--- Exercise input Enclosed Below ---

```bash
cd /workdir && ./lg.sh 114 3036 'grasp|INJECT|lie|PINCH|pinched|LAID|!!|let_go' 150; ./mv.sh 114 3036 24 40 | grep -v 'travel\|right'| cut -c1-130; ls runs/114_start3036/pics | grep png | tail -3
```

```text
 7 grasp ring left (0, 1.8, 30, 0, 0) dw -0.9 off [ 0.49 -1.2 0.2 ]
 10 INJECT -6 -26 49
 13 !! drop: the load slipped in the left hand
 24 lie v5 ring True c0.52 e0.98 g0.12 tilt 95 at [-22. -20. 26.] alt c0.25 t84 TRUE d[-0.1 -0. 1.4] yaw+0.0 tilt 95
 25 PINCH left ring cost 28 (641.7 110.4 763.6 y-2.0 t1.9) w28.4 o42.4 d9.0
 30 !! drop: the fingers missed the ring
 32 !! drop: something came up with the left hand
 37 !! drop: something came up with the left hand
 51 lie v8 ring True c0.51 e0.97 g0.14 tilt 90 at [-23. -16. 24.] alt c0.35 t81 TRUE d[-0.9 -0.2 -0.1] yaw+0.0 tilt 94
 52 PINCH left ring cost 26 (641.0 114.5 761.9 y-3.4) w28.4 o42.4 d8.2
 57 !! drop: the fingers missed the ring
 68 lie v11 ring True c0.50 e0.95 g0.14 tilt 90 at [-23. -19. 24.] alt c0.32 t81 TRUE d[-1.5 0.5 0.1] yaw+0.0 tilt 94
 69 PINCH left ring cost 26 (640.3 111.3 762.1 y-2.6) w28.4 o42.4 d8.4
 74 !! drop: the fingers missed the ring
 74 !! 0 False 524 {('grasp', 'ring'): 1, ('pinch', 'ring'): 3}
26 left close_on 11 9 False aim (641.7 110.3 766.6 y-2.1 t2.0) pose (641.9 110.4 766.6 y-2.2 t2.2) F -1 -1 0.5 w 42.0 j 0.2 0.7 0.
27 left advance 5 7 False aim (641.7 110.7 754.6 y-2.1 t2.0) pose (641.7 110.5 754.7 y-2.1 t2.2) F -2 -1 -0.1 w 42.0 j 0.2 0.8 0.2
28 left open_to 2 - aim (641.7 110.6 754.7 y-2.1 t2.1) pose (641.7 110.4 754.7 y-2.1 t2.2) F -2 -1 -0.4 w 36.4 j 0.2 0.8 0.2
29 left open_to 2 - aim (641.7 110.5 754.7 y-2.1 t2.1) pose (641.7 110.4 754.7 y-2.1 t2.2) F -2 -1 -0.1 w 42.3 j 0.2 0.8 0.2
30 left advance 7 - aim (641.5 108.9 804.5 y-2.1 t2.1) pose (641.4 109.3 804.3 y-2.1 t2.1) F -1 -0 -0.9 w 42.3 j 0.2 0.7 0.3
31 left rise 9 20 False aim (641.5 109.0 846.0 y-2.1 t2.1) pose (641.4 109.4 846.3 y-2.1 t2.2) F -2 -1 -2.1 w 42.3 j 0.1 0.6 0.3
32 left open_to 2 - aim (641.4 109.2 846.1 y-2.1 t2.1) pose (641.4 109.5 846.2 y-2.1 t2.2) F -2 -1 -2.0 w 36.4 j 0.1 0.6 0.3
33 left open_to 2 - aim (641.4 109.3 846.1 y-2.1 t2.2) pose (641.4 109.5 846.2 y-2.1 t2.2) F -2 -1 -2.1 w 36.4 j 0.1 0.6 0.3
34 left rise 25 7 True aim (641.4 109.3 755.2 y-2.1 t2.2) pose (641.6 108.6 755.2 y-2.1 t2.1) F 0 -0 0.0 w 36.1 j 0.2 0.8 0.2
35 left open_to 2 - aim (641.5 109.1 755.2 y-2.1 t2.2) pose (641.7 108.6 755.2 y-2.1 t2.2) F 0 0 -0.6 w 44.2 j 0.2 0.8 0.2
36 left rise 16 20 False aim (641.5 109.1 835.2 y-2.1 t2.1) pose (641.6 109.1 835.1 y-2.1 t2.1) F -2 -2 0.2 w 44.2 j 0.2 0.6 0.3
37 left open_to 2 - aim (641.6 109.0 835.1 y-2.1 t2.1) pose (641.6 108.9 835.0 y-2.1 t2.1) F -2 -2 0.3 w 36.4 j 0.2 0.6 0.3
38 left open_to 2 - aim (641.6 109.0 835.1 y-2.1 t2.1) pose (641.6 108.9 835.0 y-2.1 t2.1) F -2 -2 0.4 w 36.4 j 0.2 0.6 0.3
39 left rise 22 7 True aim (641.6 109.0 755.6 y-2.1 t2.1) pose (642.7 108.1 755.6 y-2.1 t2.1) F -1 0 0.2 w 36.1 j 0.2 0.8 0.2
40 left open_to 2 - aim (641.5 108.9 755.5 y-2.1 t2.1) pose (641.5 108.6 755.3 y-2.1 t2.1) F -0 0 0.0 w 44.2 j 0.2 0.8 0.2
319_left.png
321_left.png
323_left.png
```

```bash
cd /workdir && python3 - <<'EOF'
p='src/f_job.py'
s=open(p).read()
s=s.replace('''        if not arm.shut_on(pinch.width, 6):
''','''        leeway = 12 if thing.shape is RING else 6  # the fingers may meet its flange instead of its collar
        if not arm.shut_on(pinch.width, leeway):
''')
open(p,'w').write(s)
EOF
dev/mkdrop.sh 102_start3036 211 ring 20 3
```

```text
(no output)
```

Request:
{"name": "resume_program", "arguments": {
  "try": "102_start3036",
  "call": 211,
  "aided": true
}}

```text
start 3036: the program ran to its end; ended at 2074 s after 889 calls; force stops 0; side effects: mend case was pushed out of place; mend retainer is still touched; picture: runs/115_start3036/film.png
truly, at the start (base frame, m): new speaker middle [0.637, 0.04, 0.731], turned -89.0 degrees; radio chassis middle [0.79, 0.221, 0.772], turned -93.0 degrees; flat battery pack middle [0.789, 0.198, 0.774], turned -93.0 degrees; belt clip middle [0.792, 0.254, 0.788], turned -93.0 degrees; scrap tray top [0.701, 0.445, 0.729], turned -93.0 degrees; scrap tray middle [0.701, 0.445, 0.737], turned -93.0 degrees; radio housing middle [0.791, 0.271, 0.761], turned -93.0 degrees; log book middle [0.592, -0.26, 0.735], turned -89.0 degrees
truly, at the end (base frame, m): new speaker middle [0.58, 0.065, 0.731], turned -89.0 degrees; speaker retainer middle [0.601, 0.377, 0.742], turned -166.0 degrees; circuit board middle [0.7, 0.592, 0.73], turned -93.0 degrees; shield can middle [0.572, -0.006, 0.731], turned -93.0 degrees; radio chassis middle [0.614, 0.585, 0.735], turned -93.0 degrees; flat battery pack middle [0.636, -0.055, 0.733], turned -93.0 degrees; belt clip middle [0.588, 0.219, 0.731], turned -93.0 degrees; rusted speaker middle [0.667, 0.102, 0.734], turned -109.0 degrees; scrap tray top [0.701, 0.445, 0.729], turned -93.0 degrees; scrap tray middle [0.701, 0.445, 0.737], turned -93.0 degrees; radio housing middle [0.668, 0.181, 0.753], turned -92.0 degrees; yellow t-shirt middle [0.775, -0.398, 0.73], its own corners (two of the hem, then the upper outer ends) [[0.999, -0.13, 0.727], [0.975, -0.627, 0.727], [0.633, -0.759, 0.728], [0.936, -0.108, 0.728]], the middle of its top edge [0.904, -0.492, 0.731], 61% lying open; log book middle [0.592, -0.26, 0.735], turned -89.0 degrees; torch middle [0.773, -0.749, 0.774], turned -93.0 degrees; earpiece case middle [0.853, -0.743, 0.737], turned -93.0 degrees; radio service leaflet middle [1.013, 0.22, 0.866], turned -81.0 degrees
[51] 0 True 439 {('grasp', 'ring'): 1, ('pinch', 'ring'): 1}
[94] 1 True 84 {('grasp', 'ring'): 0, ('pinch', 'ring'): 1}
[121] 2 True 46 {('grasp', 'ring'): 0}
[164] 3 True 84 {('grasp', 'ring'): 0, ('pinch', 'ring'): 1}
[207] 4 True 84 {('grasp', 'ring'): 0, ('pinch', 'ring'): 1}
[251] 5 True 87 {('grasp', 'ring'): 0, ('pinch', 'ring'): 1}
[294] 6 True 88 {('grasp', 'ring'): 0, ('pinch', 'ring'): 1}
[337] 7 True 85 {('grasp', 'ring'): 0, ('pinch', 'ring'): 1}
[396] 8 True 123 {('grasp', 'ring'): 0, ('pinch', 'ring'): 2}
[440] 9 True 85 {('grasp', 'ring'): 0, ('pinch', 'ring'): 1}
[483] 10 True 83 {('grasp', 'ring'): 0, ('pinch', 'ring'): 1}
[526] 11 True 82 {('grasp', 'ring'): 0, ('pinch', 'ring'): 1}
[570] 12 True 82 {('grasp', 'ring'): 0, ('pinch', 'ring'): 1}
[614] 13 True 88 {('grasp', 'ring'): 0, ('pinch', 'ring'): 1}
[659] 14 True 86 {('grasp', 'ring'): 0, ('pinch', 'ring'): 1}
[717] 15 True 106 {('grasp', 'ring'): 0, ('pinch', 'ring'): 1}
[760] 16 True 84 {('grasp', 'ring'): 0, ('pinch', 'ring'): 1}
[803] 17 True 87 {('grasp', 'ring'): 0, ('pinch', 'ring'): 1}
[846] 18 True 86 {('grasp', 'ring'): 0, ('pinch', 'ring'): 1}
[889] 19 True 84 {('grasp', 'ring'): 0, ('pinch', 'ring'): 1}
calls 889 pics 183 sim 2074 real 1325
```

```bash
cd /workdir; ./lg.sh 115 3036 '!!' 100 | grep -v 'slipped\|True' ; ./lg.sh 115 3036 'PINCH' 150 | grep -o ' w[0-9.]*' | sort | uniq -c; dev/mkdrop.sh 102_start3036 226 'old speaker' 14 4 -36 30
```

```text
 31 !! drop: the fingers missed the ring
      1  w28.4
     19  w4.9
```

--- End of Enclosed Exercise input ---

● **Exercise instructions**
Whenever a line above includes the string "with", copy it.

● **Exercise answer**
 32 !! drop: something came up with the left hand
 37 !! drop: something came up with the left hand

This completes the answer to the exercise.